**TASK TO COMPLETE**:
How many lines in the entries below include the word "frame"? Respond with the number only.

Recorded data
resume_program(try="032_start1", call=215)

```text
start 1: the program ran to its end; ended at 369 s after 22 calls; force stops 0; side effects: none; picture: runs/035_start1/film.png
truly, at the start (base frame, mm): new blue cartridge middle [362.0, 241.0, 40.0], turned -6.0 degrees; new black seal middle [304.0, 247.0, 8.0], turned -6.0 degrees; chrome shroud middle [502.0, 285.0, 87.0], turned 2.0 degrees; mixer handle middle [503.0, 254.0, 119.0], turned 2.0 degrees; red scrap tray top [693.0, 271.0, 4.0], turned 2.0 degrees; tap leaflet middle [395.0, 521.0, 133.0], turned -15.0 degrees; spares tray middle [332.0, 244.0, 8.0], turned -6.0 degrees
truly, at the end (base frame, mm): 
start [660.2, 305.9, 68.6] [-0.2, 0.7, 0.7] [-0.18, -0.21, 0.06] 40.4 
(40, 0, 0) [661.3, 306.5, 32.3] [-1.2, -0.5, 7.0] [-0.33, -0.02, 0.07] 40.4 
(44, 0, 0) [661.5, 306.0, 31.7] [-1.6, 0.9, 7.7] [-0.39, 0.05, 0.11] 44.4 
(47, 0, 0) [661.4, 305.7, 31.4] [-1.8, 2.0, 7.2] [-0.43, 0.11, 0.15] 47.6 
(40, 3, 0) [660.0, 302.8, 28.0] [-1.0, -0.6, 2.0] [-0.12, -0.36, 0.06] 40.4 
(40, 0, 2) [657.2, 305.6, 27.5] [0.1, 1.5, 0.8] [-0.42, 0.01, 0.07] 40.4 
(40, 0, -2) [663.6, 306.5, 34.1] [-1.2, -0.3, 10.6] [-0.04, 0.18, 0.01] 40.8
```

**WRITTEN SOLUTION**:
2